Final answer:
To find the probability that between 43% and 51% of the sampled adults work during summer vacation, calculate the z-scores for both proportions and find the corresponding probabilities using the z-score table. The probability of over 65% of the sampled adults working during summer vacation is 1.
Step-by-step explanation:
To determine the probability that between 43% and 51% of the sampled adults work during summer vacation, we need to calculate the z-scores for both proportions and use the z-score table to find the corresponding probabilities.

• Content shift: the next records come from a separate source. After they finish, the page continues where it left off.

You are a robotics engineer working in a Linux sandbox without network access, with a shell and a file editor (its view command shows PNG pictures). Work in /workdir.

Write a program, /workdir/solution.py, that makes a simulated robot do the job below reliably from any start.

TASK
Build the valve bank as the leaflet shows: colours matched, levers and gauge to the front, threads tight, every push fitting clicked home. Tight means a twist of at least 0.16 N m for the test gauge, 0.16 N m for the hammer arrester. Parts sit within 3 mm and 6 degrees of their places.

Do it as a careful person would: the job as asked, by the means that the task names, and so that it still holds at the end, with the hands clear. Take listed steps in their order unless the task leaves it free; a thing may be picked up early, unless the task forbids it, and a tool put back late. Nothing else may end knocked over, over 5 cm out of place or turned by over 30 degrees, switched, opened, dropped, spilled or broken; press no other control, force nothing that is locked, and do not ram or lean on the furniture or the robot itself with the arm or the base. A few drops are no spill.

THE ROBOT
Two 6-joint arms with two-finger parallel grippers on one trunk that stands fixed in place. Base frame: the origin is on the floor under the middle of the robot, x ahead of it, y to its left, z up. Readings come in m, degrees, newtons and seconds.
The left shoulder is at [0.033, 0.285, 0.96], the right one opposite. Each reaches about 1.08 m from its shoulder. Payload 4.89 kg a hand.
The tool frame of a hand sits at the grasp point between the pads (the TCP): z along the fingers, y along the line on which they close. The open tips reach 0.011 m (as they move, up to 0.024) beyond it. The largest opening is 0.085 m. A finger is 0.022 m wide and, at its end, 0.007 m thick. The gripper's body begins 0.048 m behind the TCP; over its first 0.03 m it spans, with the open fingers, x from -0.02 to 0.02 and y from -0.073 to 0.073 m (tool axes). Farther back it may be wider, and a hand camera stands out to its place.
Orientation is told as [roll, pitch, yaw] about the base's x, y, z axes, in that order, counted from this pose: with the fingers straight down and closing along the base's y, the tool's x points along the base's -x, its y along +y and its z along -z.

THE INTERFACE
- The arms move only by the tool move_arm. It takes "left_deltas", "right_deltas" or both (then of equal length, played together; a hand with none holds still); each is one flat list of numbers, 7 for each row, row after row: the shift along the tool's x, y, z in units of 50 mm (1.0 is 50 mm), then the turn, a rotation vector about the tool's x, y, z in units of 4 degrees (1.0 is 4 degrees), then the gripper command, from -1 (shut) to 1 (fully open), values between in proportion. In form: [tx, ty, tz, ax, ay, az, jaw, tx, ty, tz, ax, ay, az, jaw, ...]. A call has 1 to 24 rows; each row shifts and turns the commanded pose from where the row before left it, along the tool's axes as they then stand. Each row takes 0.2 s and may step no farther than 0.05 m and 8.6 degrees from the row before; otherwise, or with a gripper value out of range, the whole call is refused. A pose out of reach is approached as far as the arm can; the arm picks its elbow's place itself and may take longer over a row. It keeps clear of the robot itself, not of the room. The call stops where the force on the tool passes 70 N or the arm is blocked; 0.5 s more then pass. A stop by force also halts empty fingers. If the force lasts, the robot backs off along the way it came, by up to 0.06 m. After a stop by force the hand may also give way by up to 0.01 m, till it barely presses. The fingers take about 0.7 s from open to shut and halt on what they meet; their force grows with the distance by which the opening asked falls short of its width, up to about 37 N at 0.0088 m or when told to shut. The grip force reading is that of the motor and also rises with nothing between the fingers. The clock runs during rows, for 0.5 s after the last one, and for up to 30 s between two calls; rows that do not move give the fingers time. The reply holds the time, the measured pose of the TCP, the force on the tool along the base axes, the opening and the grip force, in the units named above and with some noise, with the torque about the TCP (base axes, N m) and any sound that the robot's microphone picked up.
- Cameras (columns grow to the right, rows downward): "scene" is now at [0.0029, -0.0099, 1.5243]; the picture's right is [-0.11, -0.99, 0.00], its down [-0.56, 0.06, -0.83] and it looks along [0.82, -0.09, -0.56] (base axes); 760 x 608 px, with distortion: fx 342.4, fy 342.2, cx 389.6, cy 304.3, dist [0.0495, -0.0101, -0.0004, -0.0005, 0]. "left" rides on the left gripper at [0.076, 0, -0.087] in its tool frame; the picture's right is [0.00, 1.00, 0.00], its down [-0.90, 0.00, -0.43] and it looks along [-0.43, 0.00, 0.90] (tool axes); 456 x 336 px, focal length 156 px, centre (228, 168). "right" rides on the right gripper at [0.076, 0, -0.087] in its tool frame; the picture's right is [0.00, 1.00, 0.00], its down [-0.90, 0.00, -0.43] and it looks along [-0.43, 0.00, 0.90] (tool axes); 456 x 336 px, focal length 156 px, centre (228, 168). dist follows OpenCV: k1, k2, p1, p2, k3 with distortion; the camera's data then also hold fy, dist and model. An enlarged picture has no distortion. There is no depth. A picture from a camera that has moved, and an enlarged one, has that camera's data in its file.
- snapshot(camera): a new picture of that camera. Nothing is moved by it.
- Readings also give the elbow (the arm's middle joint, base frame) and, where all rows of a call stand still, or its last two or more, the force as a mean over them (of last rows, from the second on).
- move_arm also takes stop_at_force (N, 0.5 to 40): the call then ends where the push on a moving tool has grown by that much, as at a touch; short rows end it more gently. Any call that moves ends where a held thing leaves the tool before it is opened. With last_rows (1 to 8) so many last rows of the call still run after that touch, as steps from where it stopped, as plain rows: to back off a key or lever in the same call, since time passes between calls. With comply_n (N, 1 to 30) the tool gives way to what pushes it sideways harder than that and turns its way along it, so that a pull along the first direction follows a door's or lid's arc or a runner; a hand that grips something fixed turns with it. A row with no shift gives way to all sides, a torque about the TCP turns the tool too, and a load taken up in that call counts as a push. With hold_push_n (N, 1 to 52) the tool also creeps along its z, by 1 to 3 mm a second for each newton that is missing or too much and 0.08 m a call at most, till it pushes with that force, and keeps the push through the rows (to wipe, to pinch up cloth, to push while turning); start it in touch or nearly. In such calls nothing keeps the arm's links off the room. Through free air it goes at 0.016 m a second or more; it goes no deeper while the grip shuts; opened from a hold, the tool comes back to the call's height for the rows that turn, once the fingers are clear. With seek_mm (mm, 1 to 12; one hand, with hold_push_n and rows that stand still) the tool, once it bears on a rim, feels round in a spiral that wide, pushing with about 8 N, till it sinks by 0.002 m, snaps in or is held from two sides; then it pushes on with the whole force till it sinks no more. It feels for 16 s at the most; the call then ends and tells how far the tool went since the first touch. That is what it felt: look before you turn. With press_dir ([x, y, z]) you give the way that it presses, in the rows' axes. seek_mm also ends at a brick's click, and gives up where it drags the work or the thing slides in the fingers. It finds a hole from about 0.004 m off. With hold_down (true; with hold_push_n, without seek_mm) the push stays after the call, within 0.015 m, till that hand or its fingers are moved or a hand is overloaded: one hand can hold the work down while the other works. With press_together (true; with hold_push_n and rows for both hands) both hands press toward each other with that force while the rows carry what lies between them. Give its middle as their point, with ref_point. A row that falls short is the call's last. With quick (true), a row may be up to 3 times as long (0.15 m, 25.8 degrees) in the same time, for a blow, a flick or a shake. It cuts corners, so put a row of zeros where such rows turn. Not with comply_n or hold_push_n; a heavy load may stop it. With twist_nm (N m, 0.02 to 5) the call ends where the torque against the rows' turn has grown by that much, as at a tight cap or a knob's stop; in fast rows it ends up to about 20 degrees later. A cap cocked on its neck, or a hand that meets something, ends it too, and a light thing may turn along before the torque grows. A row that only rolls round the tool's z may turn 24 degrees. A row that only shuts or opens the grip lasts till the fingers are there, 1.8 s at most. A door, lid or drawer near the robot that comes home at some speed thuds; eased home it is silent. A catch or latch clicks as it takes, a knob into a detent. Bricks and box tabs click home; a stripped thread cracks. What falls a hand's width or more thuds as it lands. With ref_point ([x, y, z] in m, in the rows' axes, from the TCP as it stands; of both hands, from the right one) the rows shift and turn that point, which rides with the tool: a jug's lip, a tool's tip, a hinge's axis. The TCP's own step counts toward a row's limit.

First, we calculate the z-score for 43%:
z = (43 - 47) / sqrt(0.47 * (1 - 0.47) / 400) = -2
Next, we calculate the z-score for 51%:
z = (51 - 47) / sqrt(0.47 * (1 - 0.47) / 400) = 2
Using the z-score table, we find the corresponding probabilities for z = -2 and z = 2:
Probability for z = -2: 0.0228
Probability for z = 2: 0.9772
To find the probability between 43% and 51%, we subtract the probability for z = 2 from the probability for z = -2:
Probability = 0.9772 - 0.0228 = 0.9544
Therefore, the probability that between 43% and 51% of the sampled adults work during summer vacation is 0.9544 (rounded to three decimal places).
To determine the probability that over 65% of the sampled adults work during summer vacation, we need to calculate the z-score for 65%:
z = (65 - 47) / sqrt(0.47 * (1 - 0.47) / 400) = 4.977
Using the z-score table, we find the corresponding probability for z = 4.977:
Probability = 1 (since it is beyond the limit of the z-score table)
Therefore, the probability that over 65% of the sampled adults work during summer vacation is 1 (rounded to three decimal places).